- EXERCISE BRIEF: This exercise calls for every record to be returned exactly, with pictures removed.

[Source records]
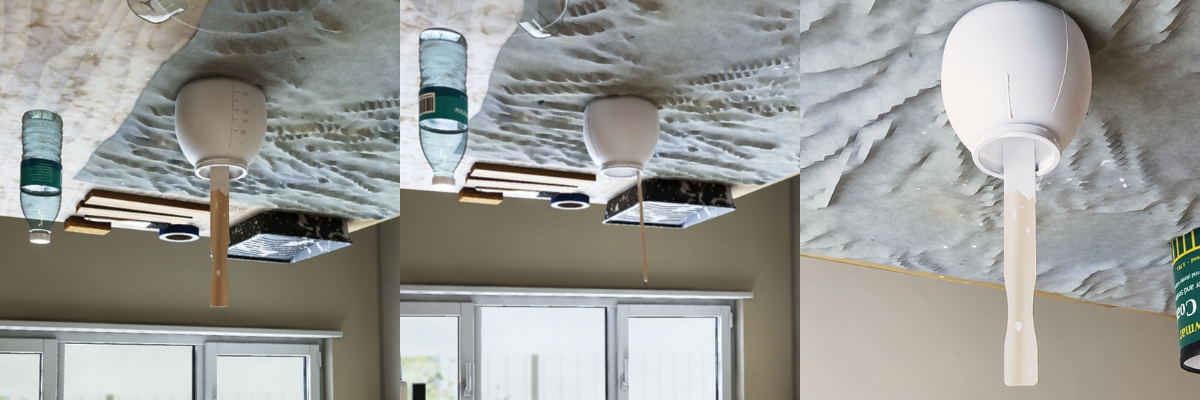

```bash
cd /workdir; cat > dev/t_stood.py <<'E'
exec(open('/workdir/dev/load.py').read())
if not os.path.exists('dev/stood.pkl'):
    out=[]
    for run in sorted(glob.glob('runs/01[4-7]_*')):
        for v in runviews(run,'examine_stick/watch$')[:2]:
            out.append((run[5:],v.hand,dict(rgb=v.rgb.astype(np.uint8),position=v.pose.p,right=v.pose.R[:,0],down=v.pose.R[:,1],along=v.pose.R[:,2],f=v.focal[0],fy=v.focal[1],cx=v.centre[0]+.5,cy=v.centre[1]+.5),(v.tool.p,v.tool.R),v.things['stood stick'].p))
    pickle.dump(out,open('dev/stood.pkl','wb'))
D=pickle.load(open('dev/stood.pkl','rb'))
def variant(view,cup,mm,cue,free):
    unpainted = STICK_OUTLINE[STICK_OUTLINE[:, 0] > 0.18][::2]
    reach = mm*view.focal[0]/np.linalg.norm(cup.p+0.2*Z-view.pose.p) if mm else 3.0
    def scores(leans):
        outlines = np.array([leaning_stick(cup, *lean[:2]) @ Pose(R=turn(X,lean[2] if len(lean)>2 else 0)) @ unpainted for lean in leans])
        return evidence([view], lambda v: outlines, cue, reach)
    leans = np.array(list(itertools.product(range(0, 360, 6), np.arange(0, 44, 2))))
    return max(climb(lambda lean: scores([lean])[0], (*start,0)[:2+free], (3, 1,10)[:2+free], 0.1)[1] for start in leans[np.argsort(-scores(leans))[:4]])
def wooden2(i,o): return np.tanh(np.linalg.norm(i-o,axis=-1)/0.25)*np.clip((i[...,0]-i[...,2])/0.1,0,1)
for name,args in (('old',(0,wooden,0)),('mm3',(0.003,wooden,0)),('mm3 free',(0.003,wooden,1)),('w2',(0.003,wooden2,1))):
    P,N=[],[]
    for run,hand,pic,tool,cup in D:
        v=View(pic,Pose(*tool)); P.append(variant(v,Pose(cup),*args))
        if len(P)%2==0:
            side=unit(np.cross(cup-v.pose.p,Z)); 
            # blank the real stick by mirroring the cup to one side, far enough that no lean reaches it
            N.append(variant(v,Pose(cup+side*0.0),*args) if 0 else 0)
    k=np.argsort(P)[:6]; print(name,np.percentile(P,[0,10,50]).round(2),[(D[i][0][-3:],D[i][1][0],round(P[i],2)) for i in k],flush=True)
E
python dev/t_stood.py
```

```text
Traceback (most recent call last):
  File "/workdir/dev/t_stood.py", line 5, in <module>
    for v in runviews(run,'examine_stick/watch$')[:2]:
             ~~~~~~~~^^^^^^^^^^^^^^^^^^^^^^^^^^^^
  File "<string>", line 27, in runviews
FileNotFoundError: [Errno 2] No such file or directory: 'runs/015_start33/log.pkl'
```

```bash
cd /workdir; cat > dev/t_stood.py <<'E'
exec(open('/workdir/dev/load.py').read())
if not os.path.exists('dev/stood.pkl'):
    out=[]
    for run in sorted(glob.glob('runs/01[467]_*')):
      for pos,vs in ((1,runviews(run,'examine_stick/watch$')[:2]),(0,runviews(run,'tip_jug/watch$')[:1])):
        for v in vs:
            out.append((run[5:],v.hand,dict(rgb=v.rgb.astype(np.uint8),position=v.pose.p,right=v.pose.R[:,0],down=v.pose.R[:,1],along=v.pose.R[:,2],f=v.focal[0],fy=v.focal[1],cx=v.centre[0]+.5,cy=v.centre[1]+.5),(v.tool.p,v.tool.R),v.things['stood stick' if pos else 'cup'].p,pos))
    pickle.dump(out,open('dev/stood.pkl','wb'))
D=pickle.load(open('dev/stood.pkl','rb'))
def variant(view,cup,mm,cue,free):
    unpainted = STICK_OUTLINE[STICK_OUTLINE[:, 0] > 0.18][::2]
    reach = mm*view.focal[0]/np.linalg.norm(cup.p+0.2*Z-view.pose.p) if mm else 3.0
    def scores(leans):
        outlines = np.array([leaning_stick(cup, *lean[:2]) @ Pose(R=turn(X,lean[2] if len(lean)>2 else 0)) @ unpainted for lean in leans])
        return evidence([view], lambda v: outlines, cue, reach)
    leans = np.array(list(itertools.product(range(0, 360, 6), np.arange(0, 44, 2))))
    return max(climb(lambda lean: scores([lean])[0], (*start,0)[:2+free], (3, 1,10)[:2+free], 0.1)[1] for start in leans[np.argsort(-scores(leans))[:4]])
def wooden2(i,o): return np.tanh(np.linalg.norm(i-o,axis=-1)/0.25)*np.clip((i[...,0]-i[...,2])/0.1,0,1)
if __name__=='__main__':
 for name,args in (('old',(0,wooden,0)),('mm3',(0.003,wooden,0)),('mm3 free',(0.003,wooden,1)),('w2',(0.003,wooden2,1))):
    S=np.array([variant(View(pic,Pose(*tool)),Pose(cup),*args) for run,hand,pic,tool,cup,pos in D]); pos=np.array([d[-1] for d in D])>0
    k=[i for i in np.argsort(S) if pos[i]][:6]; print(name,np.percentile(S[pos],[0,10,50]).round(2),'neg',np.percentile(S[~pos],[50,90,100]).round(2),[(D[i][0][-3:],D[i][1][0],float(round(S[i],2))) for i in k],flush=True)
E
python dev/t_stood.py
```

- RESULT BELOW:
```bash
cd /workdir; cat > dev/t_stood.py <<'E'
exec(open('/workdir/dev/load.py').read())
if not os.path.exists('dev/stood.pkl'):
    out=[]
    for run in sorted(glob.glob('runs/01[4-7]_*')):
        for v in runviews(run,'examine_stick/watch$')[:2]:
            out.append((run[5:],v.hand,dict(rgb=v.rgb.astype(np.uint8),position=v.pose.p,right=v.pose.R[:,0],down=v.pose.R[:,1],along=v.pose.R[:,2],f=v.focal[0],fy=v.focal[1],cx=v.centre[0]+.5,cy=v.centre[1]+.5),(v.tool.p,v.tool.R),v.things['stood stick'].p))
    pickle.dump(out,open('dev/stood.pkl','wb'))
D=pickle.load(open('dev/stood.pkl','rb'))
def variant(view,cup,mm,cue,free):
    unpainted = STICK_OUTLINE[STICK_OUTLINE[:, 0] > 0.18][::2]
    reach = mm*view.focal[0]/np.linalg.norm(cup.p+0.2*Z-view.pose.p) if mm else 3.0
    def scores(leans):
        outlines = np.array([leaning_stick(cup, *lean[:2]) @ Pose(R=turn(X,lean[2] if len(lean)>2 else 0)) @ unpainted for lean in leans])
        return evidence([view], lambda v: outlines, cue, reach)
    leans = np.array(list(itertools.product(range(0, 360, 6), np.arange(0, 44, 2))))
    return max(climb(lambda lean: scores([lean])[0], (*start,0)[:2+free], (3, 1,10)[:2+free], 0.1)[1] for start in leans[np.argsort(-scores(leans))[:4]])
def wooden2(i,o): return np.tanh(np.linalg.norm(i-o,axis=-1)/0.25)*np.clip((i[...,0]-i[...,2])/0.1,0,1)
for name,args in (('old',(0,wooden,0)),('mm3',(0.003,wooden,0)),('mm3 free',(0.003,wooden,1)),('w2',(0.003,wooden2,1))):
    P,N=[],[]
    for run,hand,pic,tool,cup in D:
        v=View(pic,Pose(*tool)); P.append(variant(v,Pose(cup),*args))
        if len(P)%2==0:
            side=unit(np.cross(cup-v.pose.p,Z)); 
            # blank the real stick by mirroring the cup to one side, far enough that no lean reaches it
            N.append(variant(v,Pose(cup+side*0.0),*args) if 0 else 0)
    k=np.argsort(P)[:6]; print(name,np.percentile(P,[0,10,50]).round(2),[(D[i][0][-3:],D[i][1][0],round(P[i],2)) for i in k],flush=True)
E
python dev/t_stood.py
```

```text
Traceback (most recent call last):
  File "/workdir/dev/t_stood.py", line 5, in <module>
    for v in runviews(run,'examine_stick/watch$')[:2]:
             ~~~~~~~~^^^^^^^^^^^^^^^^^^^^^^^^^^^^
  File "<string>", line 27, in runviews
FileNotFoundError: [Errno 2] No such file or directory: 'runs/015_start33/log.pkl'
```

```bash
cd /workdir; cat > dev/t_stood.py <<'E'
exec(open('/workdir/dev/load.py').read())
if not os.path.exists('dev/stood.pkl'):
    out=[]
    for run in sorted(glob.glob('runs/01[467]_*')):
      for pos,vs in ((1,runviews(run,'examine_stick/watch$')[:2]),(0,runviews(run,'tip_jug/watch$')[:1])):
        for v in vs:
            out.append((run[5:],v.hand,dict(rgb=v.rgb.astype(np.uint8),position=v.pose.p,right=v.pose.R[:,0],down=v.pose.R[:,1],along=v.pose.R[:,2],f=v.focal[0],fy=v.focal[1],cx=v.centre[0]+.5,cy=v.centre[1]+.5),(v.tool.p,v.tool.R),v.things['stood stick' if pos else 'cup'].p,pos))
    pickle.dump(out,open('dev/stood.pkl','wb'))
D=pickle.load(open('dev/stood.pkl','rb'))
def variant(view,cup,mm,cue,free):
    unpainted = STICK_OUTLINE[STICK_OUTLINE[:, 0] > 0.18][::2]
    reach = mm*view.focal[0]/np.linalg.norm(cup.p+0.2*Z-view.pose.p) if mm else 3.0
    def scores(leans):
        outlines = np.array([leaning_stick(cup, *lean[:2]) @ Pose(R=turn(X,lean[2] if len(lean)>2 else 0)) @ unpainted for lean in leans])
        return evidence([view], lambda v: outlines, cue, reach)
    leans = np.array(list(itertools.product(range(0, 360, 6), np.arange(0, 44, 2))))
    return max(climb(lambda lean: scores([lean])[0], (*start,0)[:2+free], (3, 1,10)[:2+free], 0.1)[1] for start in leans[np.argsort(-scores(leans))[:4]])
def wooden2(i,o): return np.tanh(np.linalg.norm(i-o,axis=-1)/0.25)*np.clip((i[...,0]-i[...,2])/0.1,0,1)
if __name__=='__main__':
 for name,args in (('old',(0,wooden,0)),('mm3',(0.003,wooden,0)),('mm3 free',(0.003,wooden,1)),('w2',(0.003,wooden2,1))):
    S=np.array([variant(View(pic,Pose(*tool)),Pose(cup),*args) for run,hand,pic,tool,cup,pos in D]); pos=np.array([d[-1] for d in D])>0
    k=[i for i in np.argsort(S) if pos[i]][:6]; print(name,np.percentile(S[pos],[0,10,50]).round(2),'neg',np.percentile(S[~pos],[50,90,100]).round(2),[(D[i][0][-3:],D[i][1][0],float(round(S[i],2))) for i in k],flush=True)
E
python dev/t_stood.py
```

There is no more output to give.